Foto por Fernando Campanella |
Caro eu,
Às vezes te chamo no meio de uma tarde, naquela segunda-feira fria, filha do outono, quase inverno, quando nuvens se carregam de uma antiga opressão, e certa melancolia, vinda do nada, que é tua, ameaça romper-te, extravasar as bordas de tua contenção . Mais tarde – dizes a mim - agora não posso, “tenho promessas a cumprir, e milhas a percorrer, antes de dormir”, como naqueles versos de Frost. E segues o rumo de tuas rotinas , tuas pequenas, intoleráveis burocracias. Tampas os ouvidos, cumpres agendas, marcas consultas na eterna e comprometedora roda dentada do dia.
E te sentes quase realizado nesta ilusão doce , no ato de ser alguém responsável no mundo.
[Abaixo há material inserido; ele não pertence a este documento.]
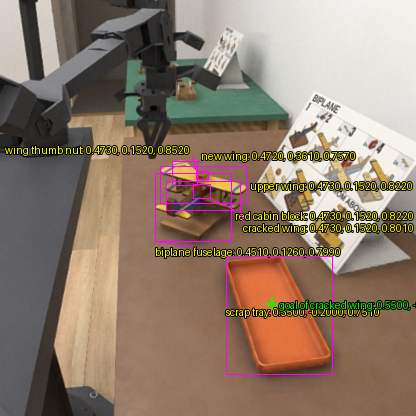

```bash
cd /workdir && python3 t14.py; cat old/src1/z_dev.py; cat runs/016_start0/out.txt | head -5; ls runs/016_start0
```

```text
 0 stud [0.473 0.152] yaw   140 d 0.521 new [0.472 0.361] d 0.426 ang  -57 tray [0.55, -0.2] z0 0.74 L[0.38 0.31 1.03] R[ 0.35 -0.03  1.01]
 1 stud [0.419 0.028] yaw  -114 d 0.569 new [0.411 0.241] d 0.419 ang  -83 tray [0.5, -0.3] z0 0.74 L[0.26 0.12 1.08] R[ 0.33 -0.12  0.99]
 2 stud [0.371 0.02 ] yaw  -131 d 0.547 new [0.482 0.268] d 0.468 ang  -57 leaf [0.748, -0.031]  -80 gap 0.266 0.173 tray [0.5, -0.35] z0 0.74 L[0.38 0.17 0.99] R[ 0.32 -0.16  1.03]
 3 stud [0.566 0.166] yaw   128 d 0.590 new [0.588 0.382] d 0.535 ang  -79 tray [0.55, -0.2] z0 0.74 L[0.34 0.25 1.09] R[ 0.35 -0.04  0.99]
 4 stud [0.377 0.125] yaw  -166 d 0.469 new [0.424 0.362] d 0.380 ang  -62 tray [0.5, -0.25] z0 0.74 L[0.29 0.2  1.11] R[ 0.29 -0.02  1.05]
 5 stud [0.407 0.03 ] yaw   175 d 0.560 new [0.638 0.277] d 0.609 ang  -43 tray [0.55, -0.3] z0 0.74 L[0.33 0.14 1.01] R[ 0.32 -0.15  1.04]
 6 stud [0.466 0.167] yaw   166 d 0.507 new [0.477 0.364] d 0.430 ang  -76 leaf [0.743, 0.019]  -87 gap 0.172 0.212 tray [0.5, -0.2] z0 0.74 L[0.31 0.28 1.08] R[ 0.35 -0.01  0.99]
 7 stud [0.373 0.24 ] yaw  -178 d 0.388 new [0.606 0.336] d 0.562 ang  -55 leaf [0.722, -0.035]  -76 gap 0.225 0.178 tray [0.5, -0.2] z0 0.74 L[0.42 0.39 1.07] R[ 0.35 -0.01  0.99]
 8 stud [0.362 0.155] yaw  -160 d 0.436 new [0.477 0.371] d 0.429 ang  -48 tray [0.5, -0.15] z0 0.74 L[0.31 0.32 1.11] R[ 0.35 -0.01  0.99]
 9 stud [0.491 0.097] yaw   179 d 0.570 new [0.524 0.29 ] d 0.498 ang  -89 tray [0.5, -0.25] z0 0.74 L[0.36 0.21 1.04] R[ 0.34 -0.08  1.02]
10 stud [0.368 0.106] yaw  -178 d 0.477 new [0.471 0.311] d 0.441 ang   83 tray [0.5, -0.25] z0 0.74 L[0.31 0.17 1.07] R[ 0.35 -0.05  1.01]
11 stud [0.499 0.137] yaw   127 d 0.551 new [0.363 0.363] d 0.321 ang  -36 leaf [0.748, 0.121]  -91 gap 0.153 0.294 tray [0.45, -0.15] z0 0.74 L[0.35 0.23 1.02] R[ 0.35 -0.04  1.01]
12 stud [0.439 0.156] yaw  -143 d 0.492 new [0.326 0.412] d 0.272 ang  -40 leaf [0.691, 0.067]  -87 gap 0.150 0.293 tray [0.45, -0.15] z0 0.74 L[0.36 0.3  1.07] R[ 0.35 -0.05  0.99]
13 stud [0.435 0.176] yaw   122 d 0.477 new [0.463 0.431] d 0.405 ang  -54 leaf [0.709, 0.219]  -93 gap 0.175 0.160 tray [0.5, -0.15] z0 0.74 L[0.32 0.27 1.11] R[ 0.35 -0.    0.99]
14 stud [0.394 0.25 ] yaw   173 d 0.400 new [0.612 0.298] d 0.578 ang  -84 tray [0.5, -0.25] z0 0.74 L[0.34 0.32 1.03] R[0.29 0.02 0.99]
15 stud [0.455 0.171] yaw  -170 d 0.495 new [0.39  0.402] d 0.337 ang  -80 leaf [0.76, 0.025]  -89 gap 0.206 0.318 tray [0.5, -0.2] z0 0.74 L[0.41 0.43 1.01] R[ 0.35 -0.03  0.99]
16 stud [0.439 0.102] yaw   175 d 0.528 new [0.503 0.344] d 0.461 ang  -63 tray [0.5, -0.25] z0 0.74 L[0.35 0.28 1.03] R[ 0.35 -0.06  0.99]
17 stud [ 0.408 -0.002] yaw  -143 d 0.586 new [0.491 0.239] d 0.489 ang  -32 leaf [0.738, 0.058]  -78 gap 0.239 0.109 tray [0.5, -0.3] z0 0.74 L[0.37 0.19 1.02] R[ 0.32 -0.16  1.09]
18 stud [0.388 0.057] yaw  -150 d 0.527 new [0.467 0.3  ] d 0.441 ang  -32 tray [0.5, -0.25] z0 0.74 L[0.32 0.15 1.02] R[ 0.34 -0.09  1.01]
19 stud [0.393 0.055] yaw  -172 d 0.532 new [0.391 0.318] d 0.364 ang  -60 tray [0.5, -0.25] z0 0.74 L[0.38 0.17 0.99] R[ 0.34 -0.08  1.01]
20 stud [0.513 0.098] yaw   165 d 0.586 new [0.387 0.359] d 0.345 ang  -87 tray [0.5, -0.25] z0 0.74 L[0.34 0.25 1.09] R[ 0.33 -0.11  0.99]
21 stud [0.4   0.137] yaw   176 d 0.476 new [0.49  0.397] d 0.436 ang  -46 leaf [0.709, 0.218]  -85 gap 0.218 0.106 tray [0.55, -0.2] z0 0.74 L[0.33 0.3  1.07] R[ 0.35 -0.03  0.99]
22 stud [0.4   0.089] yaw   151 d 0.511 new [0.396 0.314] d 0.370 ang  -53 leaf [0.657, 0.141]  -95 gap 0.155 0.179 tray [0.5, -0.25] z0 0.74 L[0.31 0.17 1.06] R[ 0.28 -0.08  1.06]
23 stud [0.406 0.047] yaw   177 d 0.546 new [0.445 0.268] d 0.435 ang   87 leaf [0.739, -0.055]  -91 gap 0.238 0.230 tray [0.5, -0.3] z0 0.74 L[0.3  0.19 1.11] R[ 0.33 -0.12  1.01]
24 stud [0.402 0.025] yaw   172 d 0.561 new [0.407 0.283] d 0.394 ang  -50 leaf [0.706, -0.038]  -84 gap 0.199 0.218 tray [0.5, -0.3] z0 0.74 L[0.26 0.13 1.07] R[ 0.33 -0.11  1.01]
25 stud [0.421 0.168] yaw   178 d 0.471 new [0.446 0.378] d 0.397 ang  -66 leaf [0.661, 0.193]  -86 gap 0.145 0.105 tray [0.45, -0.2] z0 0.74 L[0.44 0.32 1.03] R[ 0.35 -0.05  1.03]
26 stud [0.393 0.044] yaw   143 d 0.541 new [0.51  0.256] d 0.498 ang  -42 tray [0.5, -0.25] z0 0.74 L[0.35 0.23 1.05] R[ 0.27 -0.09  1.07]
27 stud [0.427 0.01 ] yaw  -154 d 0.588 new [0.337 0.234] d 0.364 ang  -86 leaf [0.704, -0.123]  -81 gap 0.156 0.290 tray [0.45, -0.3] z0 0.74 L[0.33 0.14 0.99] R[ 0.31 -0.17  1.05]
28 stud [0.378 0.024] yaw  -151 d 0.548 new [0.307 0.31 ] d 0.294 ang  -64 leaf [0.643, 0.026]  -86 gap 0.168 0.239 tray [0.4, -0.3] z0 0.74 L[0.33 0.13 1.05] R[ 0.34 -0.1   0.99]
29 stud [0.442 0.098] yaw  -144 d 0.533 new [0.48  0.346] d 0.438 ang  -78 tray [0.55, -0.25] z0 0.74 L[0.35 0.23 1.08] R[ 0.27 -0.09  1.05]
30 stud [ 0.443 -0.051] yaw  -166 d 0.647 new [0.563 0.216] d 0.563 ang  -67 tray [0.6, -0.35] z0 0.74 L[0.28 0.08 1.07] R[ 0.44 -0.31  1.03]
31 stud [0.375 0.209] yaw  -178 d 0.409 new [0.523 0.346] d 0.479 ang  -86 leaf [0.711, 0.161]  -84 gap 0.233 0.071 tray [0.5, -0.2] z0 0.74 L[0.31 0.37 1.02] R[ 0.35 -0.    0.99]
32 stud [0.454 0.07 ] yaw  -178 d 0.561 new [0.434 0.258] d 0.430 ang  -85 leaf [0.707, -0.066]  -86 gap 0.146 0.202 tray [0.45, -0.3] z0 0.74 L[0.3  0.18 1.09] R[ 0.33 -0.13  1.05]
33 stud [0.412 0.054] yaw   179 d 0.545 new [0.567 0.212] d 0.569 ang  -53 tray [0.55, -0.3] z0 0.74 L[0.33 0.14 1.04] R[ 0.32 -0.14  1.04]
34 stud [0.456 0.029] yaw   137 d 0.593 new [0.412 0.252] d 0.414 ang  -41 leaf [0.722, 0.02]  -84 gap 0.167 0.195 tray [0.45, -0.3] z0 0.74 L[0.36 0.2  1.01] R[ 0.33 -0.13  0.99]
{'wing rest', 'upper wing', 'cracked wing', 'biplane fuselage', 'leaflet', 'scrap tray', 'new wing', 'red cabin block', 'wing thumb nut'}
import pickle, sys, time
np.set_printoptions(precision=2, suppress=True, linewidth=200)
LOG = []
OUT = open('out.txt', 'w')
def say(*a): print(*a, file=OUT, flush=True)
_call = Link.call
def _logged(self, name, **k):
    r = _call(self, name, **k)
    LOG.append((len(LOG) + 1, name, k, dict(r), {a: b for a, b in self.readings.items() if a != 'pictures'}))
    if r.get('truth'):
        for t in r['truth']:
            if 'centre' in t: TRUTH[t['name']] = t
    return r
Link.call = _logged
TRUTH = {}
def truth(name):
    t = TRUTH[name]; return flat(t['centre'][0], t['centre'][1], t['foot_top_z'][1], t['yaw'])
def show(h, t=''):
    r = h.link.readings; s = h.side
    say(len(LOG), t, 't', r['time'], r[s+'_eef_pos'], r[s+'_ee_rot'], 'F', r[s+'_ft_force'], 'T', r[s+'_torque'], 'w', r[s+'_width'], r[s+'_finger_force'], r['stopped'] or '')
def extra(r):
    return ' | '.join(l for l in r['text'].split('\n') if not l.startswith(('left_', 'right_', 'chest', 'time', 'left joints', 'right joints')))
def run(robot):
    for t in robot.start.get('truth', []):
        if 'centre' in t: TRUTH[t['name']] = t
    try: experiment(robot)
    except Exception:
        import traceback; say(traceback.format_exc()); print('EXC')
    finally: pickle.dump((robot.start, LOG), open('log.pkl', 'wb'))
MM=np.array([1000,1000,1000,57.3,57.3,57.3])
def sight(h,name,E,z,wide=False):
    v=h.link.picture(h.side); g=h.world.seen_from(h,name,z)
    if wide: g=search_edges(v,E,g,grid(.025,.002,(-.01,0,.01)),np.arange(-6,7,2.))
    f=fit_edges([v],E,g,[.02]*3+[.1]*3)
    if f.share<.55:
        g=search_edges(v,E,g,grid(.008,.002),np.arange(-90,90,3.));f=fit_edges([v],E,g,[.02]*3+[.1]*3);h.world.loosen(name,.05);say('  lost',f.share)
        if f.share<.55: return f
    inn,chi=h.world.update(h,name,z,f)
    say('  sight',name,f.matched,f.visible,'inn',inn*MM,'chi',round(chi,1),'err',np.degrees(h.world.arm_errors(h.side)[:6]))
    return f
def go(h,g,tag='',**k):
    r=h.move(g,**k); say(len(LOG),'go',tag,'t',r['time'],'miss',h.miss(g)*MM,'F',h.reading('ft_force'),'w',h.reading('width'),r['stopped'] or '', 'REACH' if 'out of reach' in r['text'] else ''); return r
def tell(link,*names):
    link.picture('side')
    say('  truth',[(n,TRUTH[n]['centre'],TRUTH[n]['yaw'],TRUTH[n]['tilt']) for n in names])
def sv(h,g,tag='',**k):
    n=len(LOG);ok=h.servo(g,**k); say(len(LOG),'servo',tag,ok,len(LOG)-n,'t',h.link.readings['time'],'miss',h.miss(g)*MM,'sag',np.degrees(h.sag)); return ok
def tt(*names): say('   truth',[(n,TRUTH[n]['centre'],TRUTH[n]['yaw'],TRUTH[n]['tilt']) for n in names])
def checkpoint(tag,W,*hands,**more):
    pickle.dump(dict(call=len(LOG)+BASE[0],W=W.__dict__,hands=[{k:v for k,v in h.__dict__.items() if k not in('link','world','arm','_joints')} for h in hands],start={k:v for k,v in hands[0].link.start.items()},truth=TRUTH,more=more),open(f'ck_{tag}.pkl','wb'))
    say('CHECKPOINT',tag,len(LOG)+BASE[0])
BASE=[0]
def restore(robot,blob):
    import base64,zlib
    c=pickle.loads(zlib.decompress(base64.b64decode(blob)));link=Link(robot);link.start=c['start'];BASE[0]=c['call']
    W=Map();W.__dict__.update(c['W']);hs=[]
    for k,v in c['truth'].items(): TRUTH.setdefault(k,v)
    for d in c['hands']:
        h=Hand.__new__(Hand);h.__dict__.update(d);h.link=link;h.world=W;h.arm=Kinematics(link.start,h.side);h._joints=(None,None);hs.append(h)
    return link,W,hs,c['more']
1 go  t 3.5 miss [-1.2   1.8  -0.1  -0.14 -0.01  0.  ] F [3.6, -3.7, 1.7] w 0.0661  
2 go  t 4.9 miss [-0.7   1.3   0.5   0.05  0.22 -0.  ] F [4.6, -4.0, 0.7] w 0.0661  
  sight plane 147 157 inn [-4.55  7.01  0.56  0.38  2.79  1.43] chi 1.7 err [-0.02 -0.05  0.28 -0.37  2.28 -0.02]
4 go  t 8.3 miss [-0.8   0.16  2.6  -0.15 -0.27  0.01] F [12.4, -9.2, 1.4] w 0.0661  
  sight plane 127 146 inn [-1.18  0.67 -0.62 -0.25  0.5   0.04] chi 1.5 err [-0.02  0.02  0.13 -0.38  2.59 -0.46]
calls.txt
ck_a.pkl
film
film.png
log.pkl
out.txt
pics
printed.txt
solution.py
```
É quando entre os ruídos, no fundo amorfo da tarde, um pássaro insiste em teu quintal, um pio, uma sincronia, canto brotado da tua tristeza amarelecida em algum subnível de tuas emoções.
Seria um ninho em algum beiral, em algum vão de um muro? Estranha presença no meio do dia, nem sabes o nome de quem assim canta... Um falso bem-te-vi, talvez? Uma gralha?
O pássaro seria eu mesmo vindo de nenhures. Se soubesses onde eu me escondo, poderias arriscar uma fotografia, captar minha imagem sem acontecimentos, mas não importa, sabes que sou teu pássaro, e que meus sons desenham-se em teu espelho. Então uma luz, tênue a princípio, vai se encorpando, toma o marrom dos telhados que avistas da tua janela, abre a tua paisagem. Coisas remotas, sem armações, irrompem (eu- pássaro a te instigar) arrancando-te certas cruas belezas de dentro, até te confundires comigo, e é a ti que agoras escutas, tua voz, teu todo articulado, poéticas alucinações que te embalam. Te entregas, e descobres meu ninho lá no fundo de tua nostalgia, meus pios trêmulos bicando, a penugem em azul, asas em filigranas iluminadas...
As agendas que se esqueçam, meu caro eu, este ninho alquímico é como forno brando que te aquece a alma, e te arma o vôo, algo essência, um chamado. Tu em mim.
Fernando Campanella
Belíssimo texto/poema, que maravilha, aprecio demais teus escritos, querido amigo do coração.